Flüchtlingskinder als Spielpartner unerwünscht
Rosbach-Rodheim v. d. H. (sky). Unter dem Thema »Zuflucht, nicht Heimat« hatte der Rodheimer Geschichts- und Heimatverein kürzlich zu einer Vortragsveranstaltung eingeladen. Referentin war Doris Fischer, einst langjährige Vereinsvorsitzende.
Rosbach-Rodheim v. d. H. (sky). Unter dem Thema »Zuflucht, nicht Heimat« hatte der Rodheimer Geschichts- und Heimatverein kürzlich zu einer Vortragsveranstaltung eingeladen. Referentin war Doris Fischer, einst langjährige Vereinsvorsitzende. »Es ist ein wundervoller Blick in diese Runde«, meinte ihr Nachfolger Karsten Brunk angesichts der über 100 Zuhörer, die sich im Kollegraum des Bürgerhauses eingefunden hatten.

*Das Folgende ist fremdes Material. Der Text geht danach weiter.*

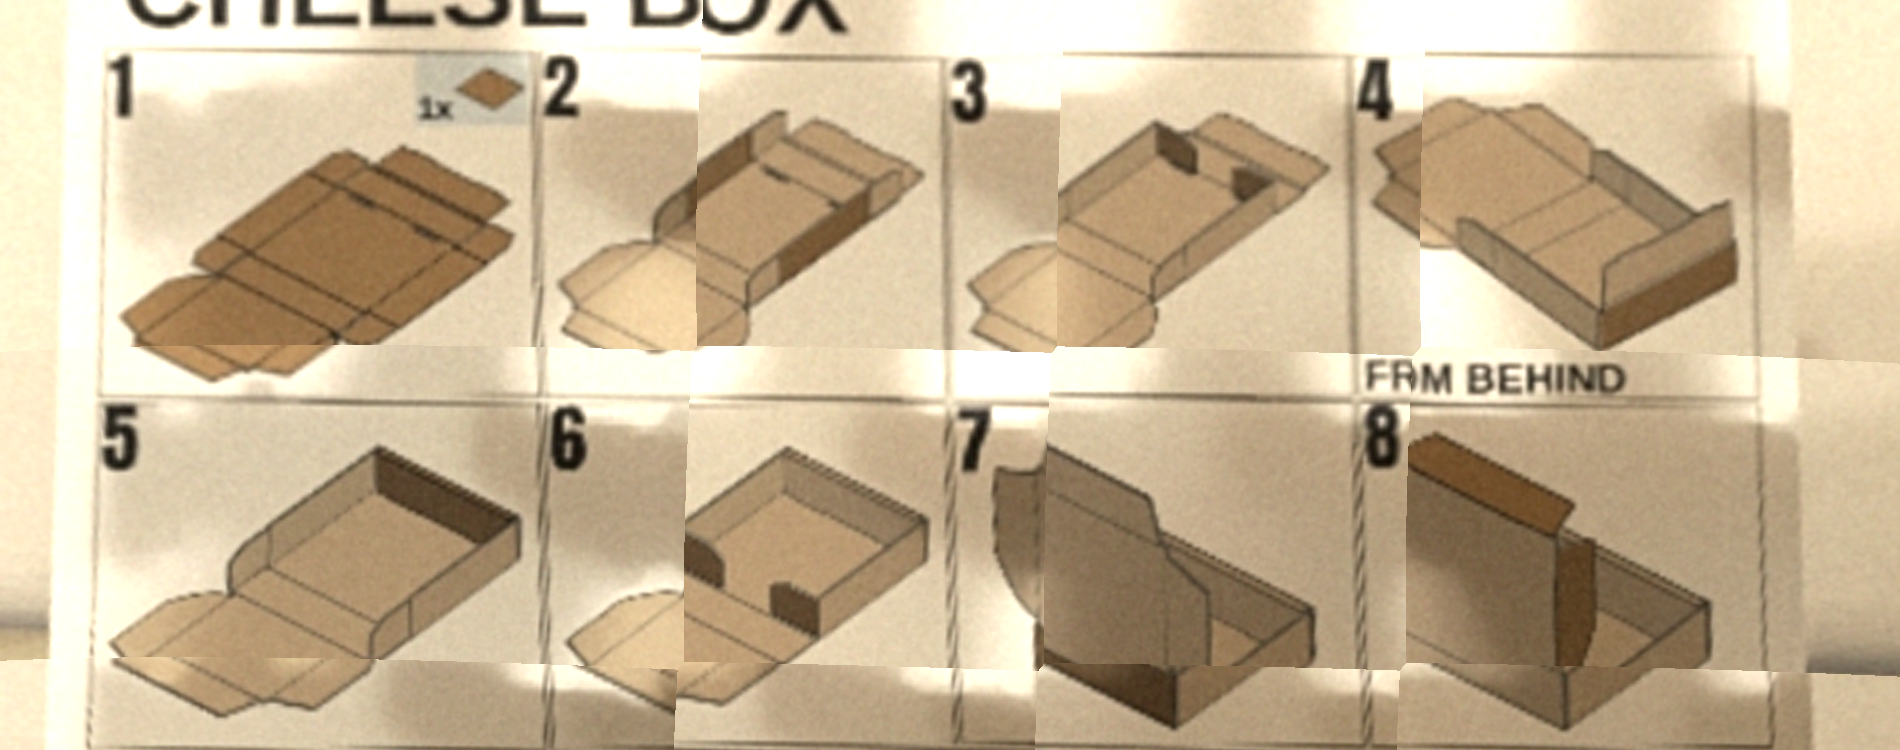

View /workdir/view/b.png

So viel Interesse an einem Vortrag habe es selten gegeben.
Bevor die Referentin, eine gebürtige Rodheimerin, auf den schwierigen Neubeginn und die »versuchte Integration« der Evakuierten, Flüchtlinge und Heimatvertriebenen in der Wetterau zu sprechen kam, ging sie sehr ausführlich auf die Historie der deutschen Ostsiedlung ein - beginnend mit der Epoche der Völkerwanderung im 4. bis 6. Jahrhundert - sowie auf die politischen Hintergründe der polnischen Teilungen. Allein das wäre einen eigenen Vortrag wert gewesen.

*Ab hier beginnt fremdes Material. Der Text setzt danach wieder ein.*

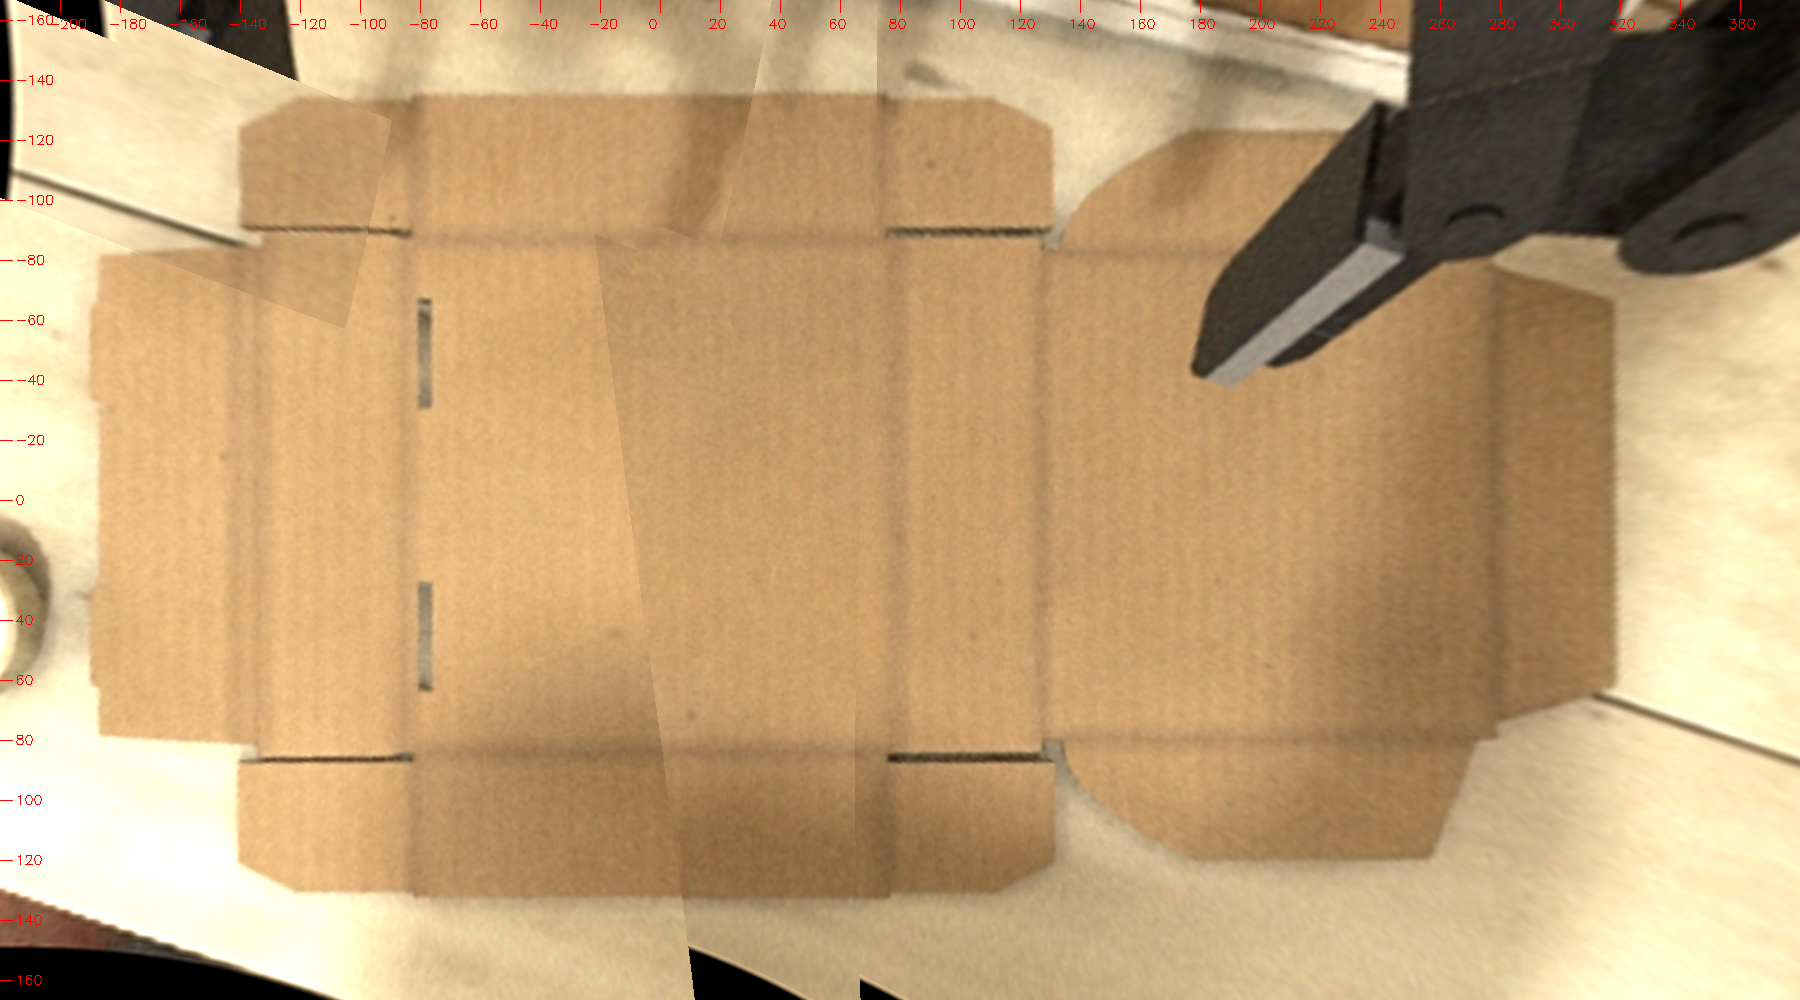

Anfeindungen der Einheimischen
Auszüge aus Beschreibungen von Flüchtlings-Odysseen führten schließlich auf das Thema hin, das laut Fischer »nicht zu den rühmlichsten der Rodheimer Ortsgeschichte zählt«: die Bereitstellung von Wohnraum für die Hilfesuchenden. »Man musste sich arrangieren und erleben, dass der, der wenig hatte, am ehesten zum Teilen bereits war.« Viele Anfeindungen der Einheimischen, wenn Wohnraum, Haushaltsgeräte oder Textilien an die Mittellosen abgegeben werden sollten, hätten den Bürgermeistern Philipp Schmidt und später Friedrich Schröder Kopfzerbrechen bereitet und das Zusammenleben erschwert. »Auch waren die Flüchtlingskinder in manchen Haushalten als Spielkameraden unerwünscht.« Die Notwendigkeit einer gemeinsamen Küchenbenutzung hätte für viele Rosbacher »eine schier unüberwindliche Hürde« bedeutet. Ursache seien nicht nur die rund 400 Flüchtlinge und Vertriebenen gewesen, deren Zahl bis Ende 1950 auf rund 500 anstieg, sondern auch Evakuierte, zum Beispiel aus Frankfurt.
Viele von ihnen blieben in Rodheim ansässig. »Lange Jahre haben wir allerdings immer nur am Rand gestanden«, erinnerte sich eine Zuhörerin an ihre eigene Nachkriegszeit-Kindheit zurück. Sie gehörte zu den Neubürgern, die Mitte des vorigen Jahrhunderts rund ein Viertel der Rodheimer Gesamtbevölkerung darstellten, und die sich um eine Integration bemühten.
Wie Fischer ausführte, wurde das kommunale Zusammenleben damals durch die Kontrollratsgesetze der Besatzungsmächte geregelt, worüber es im Gemeindearchiv zahlreiche - wenn auch bislang noch nicht ausreichend sortierte - Unterlagen gebe. Inzwischen habe sich die Bevölkerungszahl von Rodheim seit Kriegsende fast verdoppelt - und mit derzeit nahezu 500 ausländischen Mitbürgern eine erneute Herausforderung mit sich gebracht.
»Für mich ist es eine Ironie der Geschichte, dass sich heute darunter ungefähr doppelt so viele Muslime befinden, wie vormals Juden in unserem Dorf lebten«, beendete Fischer ihren Vortrag.